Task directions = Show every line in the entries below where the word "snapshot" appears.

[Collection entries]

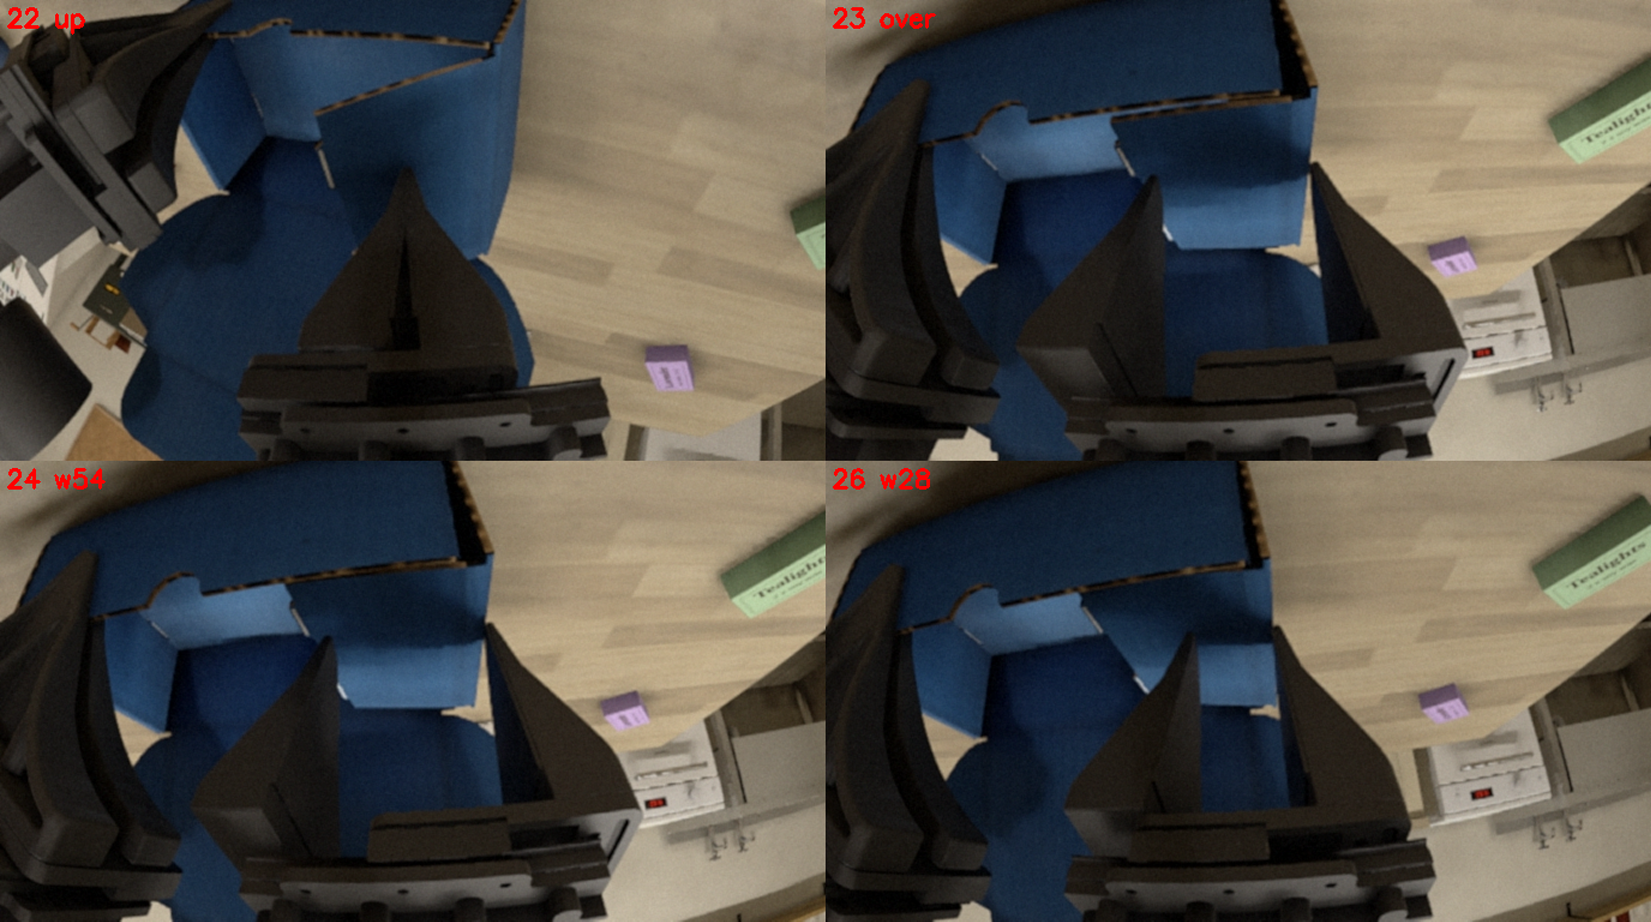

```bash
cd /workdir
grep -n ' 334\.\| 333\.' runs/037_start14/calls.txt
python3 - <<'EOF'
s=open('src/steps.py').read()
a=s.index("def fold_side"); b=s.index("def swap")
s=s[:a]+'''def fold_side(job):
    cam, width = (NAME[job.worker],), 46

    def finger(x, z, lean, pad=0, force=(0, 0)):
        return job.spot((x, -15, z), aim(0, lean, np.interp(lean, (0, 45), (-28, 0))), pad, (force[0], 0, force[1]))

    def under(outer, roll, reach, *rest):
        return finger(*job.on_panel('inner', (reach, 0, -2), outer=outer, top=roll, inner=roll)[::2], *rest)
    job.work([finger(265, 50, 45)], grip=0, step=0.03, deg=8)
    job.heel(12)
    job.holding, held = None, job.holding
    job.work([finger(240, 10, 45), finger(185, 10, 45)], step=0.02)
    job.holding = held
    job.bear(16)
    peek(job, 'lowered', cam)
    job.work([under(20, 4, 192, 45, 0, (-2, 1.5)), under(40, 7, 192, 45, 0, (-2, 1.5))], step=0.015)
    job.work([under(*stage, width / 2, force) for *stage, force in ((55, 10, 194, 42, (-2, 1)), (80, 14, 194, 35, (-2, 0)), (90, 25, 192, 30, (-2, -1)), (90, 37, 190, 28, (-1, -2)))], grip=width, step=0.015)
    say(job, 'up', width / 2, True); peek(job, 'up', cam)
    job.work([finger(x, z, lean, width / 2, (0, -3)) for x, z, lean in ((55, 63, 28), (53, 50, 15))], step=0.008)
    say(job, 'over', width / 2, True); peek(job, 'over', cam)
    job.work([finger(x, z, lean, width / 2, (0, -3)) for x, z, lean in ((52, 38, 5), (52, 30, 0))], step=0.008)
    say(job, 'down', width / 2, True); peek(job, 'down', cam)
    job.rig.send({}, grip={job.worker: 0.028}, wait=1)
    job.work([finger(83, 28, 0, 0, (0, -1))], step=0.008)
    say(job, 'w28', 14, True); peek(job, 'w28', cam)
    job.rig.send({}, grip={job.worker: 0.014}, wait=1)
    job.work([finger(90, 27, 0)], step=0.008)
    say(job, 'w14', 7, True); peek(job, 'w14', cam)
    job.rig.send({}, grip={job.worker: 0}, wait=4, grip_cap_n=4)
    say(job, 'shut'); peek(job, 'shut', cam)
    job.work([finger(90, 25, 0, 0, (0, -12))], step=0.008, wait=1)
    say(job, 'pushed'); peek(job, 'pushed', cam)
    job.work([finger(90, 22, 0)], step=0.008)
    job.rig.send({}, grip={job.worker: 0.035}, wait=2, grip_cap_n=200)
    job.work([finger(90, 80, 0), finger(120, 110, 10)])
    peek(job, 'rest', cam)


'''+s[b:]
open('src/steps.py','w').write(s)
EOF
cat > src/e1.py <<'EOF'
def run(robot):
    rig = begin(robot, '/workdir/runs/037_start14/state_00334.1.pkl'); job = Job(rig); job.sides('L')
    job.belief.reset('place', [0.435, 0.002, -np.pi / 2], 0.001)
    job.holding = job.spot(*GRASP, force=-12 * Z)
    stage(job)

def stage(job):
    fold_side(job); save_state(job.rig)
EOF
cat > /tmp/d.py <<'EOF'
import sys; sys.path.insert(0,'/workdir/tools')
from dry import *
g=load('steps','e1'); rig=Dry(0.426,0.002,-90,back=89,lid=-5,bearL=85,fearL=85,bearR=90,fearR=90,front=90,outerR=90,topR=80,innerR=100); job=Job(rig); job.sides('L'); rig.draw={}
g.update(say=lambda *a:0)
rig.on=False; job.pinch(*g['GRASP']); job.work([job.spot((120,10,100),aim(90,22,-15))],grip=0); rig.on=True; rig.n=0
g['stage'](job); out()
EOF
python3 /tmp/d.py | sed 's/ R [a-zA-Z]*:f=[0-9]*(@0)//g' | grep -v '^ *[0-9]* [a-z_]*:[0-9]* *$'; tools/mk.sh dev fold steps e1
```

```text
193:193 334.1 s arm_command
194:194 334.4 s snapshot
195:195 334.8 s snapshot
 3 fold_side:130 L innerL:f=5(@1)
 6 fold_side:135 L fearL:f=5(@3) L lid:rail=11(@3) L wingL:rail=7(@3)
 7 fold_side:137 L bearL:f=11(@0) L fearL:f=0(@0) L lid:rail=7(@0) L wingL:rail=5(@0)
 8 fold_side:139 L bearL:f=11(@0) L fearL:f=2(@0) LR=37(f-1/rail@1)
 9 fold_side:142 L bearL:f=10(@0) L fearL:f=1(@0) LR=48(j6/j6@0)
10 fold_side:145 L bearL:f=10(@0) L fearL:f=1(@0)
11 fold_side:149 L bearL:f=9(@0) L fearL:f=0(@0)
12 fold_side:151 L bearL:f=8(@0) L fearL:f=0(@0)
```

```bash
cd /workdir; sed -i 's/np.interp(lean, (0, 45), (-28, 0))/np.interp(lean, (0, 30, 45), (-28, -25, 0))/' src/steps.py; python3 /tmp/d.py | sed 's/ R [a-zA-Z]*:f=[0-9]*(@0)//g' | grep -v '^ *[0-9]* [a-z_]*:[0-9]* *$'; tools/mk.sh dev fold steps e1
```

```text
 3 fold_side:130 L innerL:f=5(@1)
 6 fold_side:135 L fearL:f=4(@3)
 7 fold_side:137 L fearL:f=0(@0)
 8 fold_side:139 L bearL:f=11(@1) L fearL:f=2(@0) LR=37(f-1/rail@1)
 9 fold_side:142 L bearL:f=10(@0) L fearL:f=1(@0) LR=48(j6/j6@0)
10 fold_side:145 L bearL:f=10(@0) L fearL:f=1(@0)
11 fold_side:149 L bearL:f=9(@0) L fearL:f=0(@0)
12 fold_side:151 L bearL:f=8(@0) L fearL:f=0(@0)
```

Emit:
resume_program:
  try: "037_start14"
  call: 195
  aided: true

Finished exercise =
194:194 334.4 s snapshot
195:195 334.8 s snapshot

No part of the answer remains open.